During a residence in Denver, Colorado, Gordon was the first person to suggest the demand for the newsboys' home there, which she had the opportunity to aid in establishing. She was also assistant superintendent of Chinese work in that city for some time.

Gordon was the author of: Music of Waters, Missing Gems, Pebbles, Camping in Colorado with Suggestions to Gold-Seekers, Tourists and Invalids (1879, The Author's Publishing Company, 1st edition, 1882, W B Smith & Co., New York, 2nd edition), and several papers and poems that have entered into other collections. Camping in Colorado described her and her family's adventures as they camped in the Rocky Mountains near Denver: "At the gates of the park we discovered an open cabin. It was built of unhewn logs, and covered with earth. The windows were gone, and the paths that once led to it were overgrown with bramble.

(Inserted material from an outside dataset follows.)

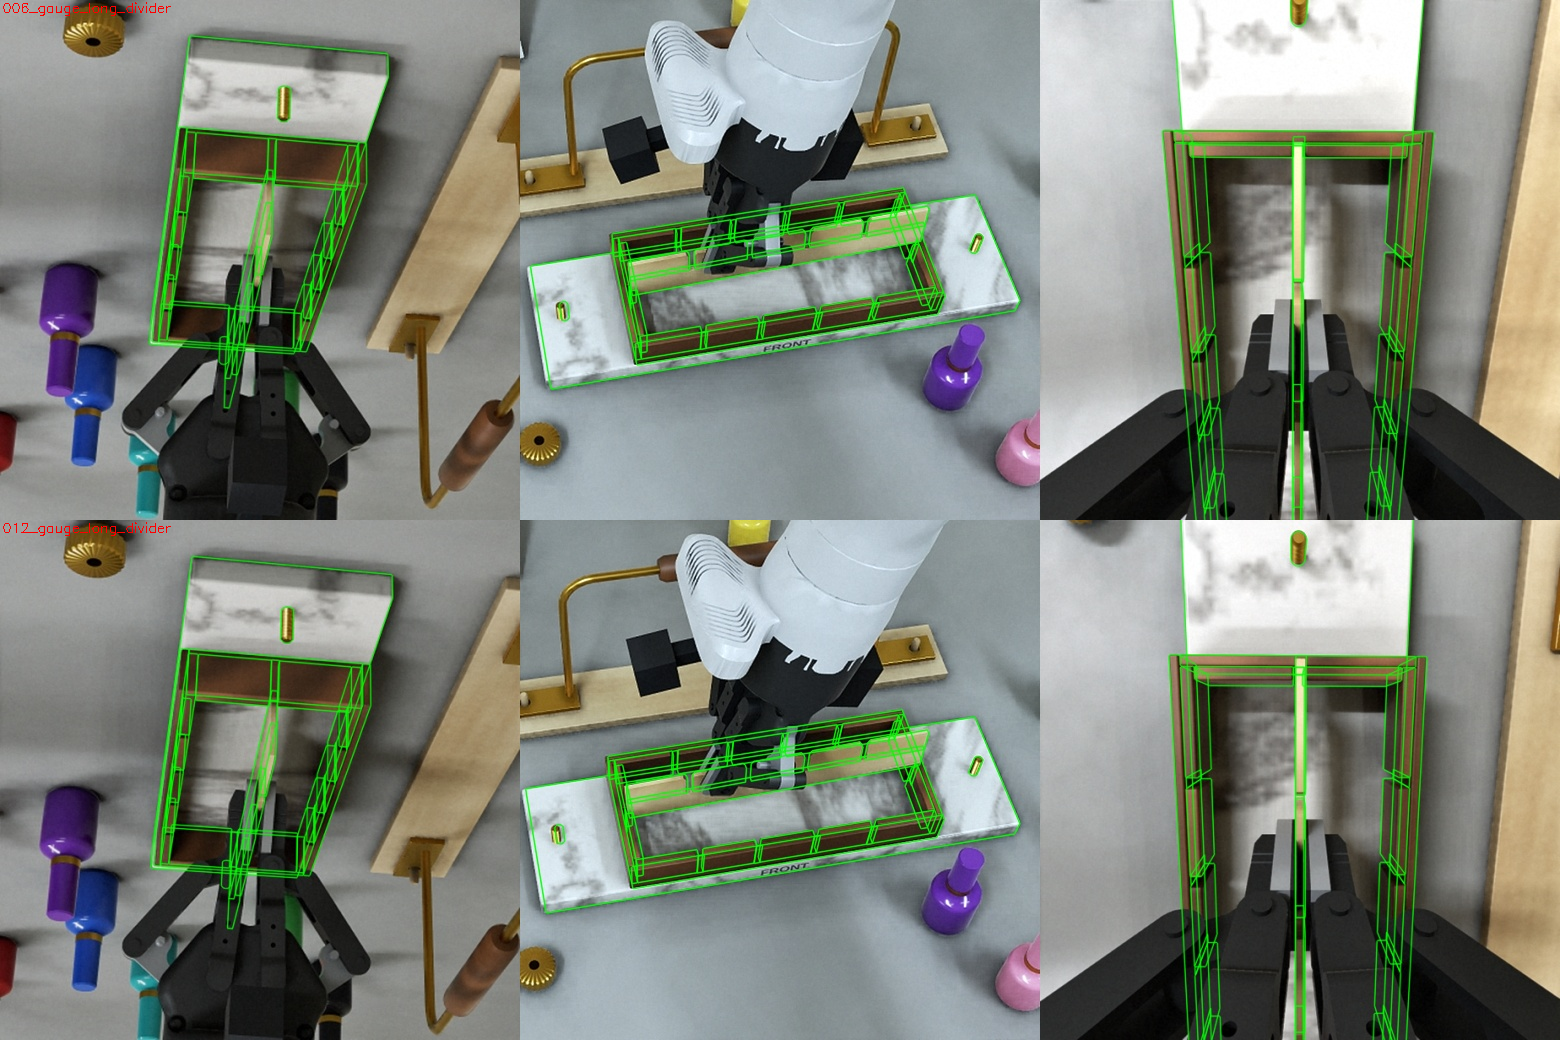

We learned that this had been the home of Mountain Jim, who, during his life, had been known as trapper, hunter, fishman, and more. The desolate cabin still serves as a monument to his memory; and it is pointed out to strangers, the thrilling of this strange life and tragic death are related; all of which have become historically associated with the park"—S. Anna Gordon.

In 1889, Gordon graduated with honors from the Hahnemann Medical College of Chicago. In medicine, she was a homeopathist.